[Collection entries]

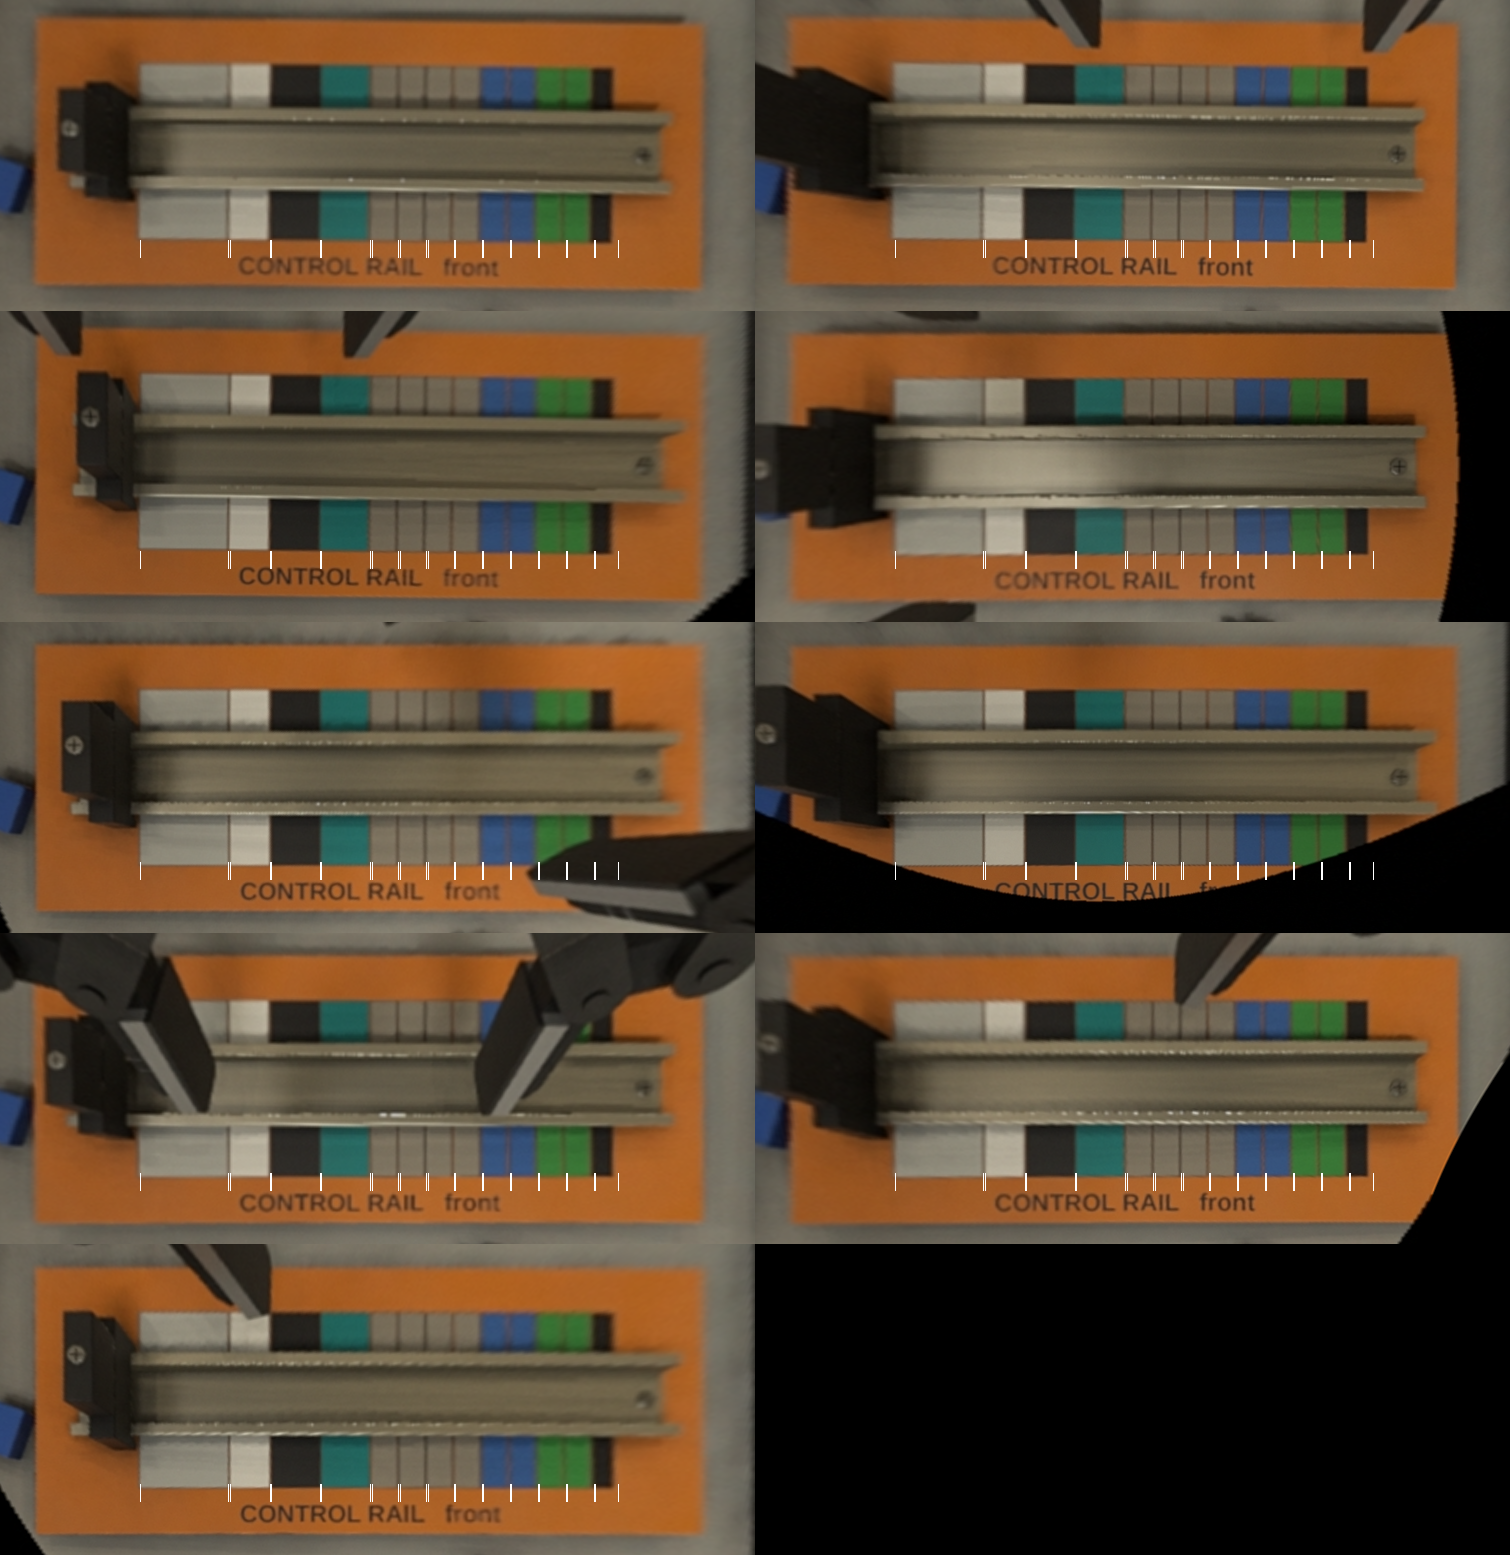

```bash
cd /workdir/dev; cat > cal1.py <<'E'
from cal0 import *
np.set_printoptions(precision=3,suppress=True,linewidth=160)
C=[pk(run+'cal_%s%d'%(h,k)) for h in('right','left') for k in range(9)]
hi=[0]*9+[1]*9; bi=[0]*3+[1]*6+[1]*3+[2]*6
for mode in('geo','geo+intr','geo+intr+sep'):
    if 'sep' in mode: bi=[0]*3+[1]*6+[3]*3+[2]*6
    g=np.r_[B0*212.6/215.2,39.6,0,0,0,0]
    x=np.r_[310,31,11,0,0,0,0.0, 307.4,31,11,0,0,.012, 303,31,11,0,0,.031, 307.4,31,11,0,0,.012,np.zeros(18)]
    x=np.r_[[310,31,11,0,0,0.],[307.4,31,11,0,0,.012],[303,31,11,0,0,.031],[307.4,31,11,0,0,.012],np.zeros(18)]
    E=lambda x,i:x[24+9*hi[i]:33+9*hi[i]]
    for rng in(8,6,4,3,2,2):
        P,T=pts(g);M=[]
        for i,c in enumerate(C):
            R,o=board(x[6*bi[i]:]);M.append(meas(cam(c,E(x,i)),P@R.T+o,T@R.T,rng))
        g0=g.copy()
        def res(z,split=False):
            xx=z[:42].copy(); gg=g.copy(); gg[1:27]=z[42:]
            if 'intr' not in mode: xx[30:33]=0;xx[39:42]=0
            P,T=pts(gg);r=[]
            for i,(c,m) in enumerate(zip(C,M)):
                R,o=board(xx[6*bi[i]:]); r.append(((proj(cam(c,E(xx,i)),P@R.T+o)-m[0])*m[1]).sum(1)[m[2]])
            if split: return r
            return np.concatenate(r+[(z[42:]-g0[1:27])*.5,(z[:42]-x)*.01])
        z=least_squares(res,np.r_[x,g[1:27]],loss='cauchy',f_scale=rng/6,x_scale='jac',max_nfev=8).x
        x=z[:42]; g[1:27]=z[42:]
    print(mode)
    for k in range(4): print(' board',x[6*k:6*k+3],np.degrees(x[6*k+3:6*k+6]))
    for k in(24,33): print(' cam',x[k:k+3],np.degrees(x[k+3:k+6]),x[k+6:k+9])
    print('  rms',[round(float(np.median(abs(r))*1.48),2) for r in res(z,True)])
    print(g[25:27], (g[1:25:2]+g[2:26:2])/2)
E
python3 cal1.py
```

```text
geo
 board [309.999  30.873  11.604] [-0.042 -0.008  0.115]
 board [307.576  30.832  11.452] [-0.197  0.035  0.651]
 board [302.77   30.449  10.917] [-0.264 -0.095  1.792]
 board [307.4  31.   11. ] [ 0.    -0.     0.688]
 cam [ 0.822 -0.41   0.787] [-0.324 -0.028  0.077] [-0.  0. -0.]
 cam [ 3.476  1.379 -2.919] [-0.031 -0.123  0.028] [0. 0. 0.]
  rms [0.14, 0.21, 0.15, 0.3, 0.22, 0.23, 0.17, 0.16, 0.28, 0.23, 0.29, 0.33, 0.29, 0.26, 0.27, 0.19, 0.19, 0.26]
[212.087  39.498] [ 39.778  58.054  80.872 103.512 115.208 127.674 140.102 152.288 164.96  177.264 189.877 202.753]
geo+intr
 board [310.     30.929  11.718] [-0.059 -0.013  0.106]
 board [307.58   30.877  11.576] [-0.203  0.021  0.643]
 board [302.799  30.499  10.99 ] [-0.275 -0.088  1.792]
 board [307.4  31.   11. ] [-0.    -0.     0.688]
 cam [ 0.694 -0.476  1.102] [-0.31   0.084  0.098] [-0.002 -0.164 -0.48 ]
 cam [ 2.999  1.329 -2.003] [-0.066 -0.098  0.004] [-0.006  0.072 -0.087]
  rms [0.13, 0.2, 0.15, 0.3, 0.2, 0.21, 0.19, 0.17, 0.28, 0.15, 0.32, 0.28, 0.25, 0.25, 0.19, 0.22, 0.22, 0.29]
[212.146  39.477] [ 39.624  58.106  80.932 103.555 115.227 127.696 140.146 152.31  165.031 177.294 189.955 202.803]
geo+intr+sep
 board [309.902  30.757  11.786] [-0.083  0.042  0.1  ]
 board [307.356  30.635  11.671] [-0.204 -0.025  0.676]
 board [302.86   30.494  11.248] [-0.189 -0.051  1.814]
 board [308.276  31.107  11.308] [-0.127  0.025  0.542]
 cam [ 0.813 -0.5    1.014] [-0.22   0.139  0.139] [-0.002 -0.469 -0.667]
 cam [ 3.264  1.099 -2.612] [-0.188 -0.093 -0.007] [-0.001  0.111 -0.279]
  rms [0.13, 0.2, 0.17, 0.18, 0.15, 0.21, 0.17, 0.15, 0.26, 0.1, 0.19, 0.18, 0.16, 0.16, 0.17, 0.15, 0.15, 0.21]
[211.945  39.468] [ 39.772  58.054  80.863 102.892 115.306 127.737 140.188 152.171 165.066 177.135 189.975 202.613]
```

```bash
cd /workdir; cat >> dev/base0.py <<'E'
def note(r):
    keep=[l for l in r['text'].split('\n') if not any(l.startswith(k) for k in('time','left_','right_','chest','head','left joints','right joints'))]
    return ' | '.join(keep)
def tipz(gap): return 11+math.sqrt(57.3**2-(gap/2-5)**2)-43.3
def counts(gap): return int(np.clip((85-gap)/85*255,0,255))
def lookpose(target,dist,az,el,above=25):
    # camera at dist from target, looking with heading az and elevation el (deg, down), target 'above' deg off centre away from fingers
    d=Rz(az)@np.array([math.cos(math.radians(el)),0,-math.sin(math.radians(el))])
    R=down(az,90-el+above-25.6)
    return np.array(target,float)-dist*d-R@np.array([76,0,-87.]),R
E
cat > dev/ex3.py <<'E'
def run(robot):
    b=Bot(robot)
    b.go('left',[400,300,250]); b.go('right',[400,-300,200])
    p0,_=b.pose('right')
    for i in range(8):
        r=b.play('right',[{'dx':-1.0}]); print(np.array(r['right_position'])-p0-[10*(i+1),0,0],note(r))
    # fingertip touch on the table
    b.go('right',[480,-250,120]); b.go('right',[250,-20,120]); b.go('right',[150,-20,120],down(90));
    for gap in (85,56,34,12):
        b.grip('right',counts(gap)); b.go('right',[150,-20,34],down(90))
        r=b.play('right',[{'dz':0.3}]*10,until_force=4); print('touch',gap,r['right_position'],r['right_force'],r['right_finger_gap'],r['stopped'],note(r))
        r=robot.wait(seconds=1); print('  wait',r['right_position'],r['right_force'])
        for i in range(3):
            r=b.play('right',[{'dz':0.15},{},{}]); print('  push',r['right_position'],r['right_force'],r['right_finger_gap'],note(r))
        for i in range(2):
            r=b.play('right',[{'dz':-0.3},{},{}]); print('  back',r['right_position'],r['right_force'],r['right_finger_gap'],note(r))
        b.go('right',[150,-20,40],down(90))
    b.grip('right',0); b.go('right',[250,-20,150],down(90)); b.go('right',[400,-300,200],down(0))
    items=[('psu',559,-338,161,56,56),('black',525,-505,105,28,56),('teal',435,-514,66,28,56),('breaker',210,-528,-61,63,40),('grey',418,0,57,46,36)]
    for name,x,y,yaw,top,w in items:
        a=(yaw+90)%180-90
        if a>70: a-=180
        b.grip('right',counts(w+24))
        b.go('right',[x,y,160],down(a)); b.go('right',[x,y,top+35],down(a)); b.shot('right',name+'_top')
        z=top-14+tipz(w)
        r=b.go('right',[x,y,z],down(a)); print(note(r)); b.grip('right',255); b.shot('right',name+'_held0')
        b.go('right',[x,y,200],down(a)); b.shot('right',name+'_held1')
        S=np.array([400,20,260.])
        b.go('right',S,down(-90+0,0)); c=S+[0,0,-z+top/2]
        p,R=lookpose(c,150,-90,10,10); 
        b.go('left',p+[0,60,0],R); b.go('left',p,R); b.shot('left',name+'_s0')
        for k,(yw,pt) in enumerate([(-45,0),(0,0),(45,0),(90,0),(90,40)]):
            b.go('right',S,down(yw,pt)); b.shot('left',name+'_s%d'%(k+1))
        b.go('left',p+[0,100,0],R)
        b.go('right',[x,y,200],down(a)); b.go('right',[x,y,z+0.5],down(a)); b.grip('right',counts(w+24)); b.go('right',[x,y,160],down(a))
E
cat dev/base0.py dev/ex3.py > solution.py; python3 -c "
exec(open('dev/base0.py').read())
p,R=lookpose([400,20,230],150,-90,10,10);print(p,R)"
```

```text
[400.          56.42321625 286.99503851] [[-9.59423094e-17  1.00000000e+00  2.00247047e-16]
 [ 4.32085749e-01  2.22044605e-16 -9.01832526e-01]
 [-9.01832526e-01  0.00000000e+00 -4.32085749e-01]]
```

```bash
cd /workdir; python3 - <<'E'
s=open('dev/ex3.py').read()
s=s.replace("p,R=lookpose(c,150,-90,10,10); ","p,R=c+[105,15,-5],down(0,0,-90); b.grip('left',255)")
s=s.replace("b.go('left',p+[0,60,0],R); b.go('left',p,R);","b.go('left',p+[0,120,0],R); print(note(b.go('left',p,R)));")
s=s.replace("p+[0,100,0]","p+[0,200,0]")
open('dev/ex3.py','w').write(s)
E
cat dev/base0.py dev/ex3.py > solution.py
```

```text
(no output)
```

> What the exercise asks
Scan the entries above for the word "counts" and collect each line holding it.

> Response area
def counts(gap): return int(np.clip((85-gap)/85*255,0,255))
        b.grip('right',counts(gap)); b.go('right',[150,-20,34],down(90))
        b.grip('right',counts(w+24))
        b.go('right',[x,y,200],down(a)); b.go('right',[x,y,z+0.5],down(a)); b.grip('right',counts(w+24)); b.go('right',[x,y,160],down(a))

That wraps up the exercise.